Молочный дневной свет отдавался жжением в висках, и Мише пришлось сильно зажмуриться. От этого он окончательно проснулся и открыл глаза. Ужасно болела голова. Смутно Миша помнил, как накануне бродил в лесу, но не знал, было это на самом деле или только приснилось ему. Он огляделся.

Его окружала двухместная медицинская палата, но, кроме Миши, тут никого не было. Что он здесь делает? Вдруг дверь открылась, и на пороге появился Серега. Друг пожирал огромный сэндвич.

— Ты проснулся! — воскликнул он не то радостно, не то испуганно.

— Что случилось?

Серега прочистил горло, медленно сел на соседнюю койку и отложил сэндвич.

— В общем… — он замялся. — Тебя сбила машина. Какой-то придурок несся прямо во дворе. Тебя нашли без сознания. Но врачи говорят, что ничего смертельного — пара ушибов и подозревают сотрясение. Я вот ходил спрашивать про результаты анализов, но пока нет.

— А Аня дома?

Серега шумно вздохнул и посмотрел на свои колени. Миша никогда не видел у него такого потерянного выражения лица.

— Мы вечером обнаружили, что тебя нет, стали тебе звонить, но выяснилось, что ты телефон оставил в коридоре на тумбочке, — говорил друг с большим усилием. — И Аня решила выйти тебя искать. Мне было нехорошо от травки, поэтому я не пошел. А тот водитель, когда тебя ударил, поехал дальше, мимо нашего дома. И…

Серега весь покраснел и сдавил руками край койки.

— Он и ее тоже сбил. Аня только из подъезда успела выйти, а этот урод даже не притормозил.

Миша почувствовал знакомое ощущение нереальности.

— Она погибла? — сдавленно спросил он.

— Старик, мне так жаль! — Серега начал тереть лицо руками, но большие слезы все равно потекли у него по щекам.
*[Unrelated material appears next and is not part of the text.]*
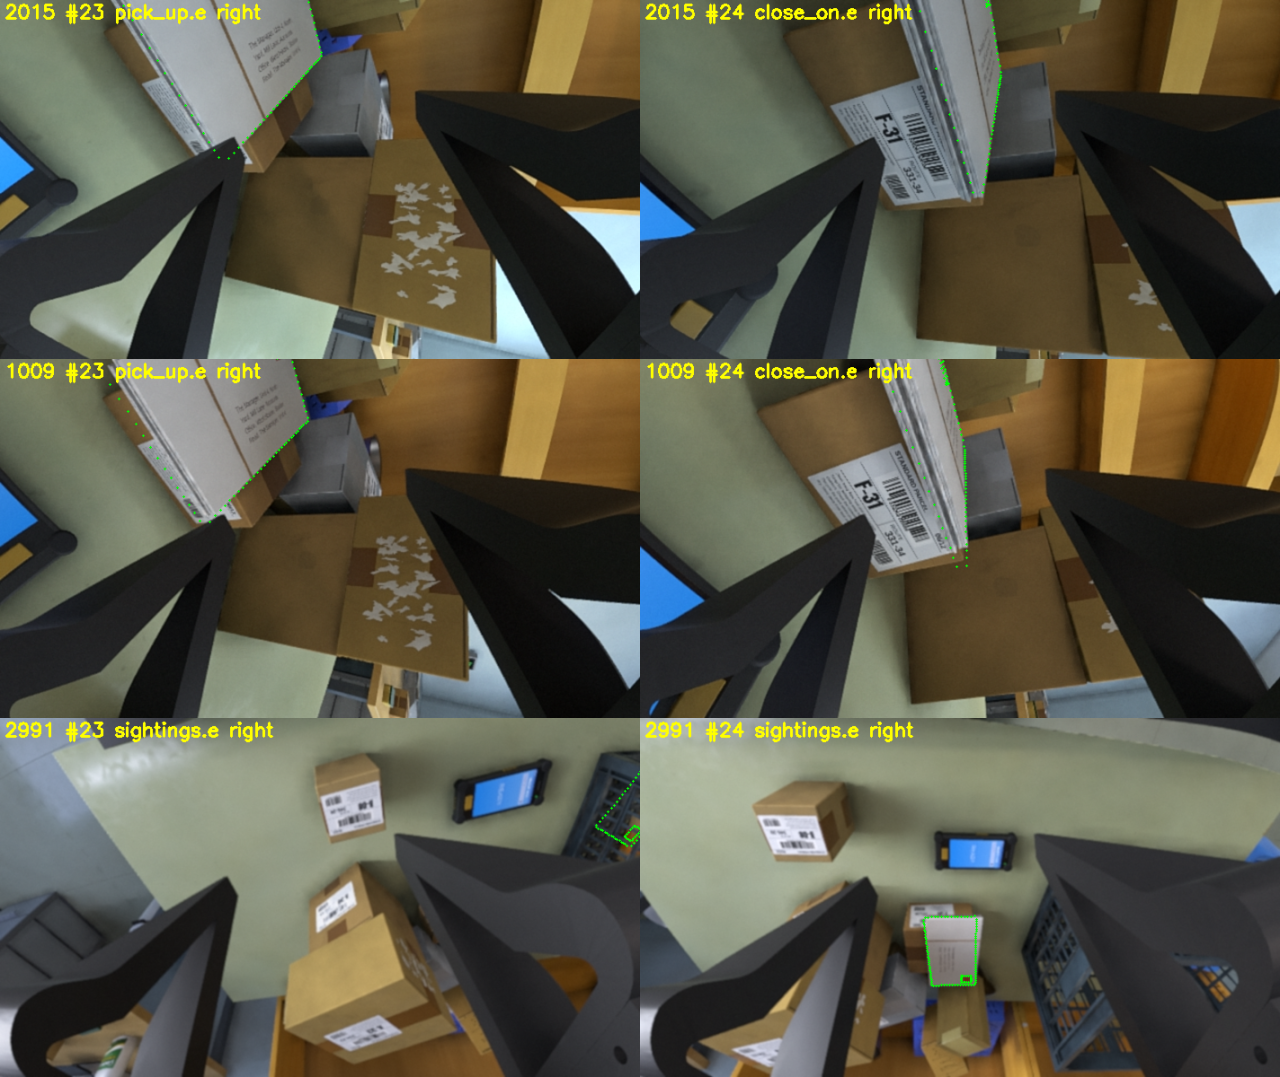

Миша закрыл глаза. Он сразу вспомнил свой сон или, может, это был не сон, а предвидение. Мысленно Миша стал перебирать в голове Анины рисунки. Вот кот с непропорционально большой мордой, вот ее комната с огромными окнами, выходящими на океан, вот они втроем изображены на голове египетского сфинкса. Он слышал, как друг снова встал и подошел к двери.

— Серег, а ты оставлял свое имя на стене? — спросил Миша, открыв глаза.

— Что?

— Помнишь, лет в 12 мы писали свои имена на стене, чтобы жить вечно?

Серега задумался.

— Да, было что-то такое… Но вряд ли меня это когда-нибудь спасет — я вроде подарил стене свой старый сломанный тамагочи.

Друг немного помолчал, а потом добавил:

— А тебя вот отцовский фонарик, похоже, спас.

— Похоже…

— Пойду еще раз про анализы спрошу, ладно?

— Ага…

Серега вышел в коридор. А Миша думал, как хорошо, что жить ему осталось так мало.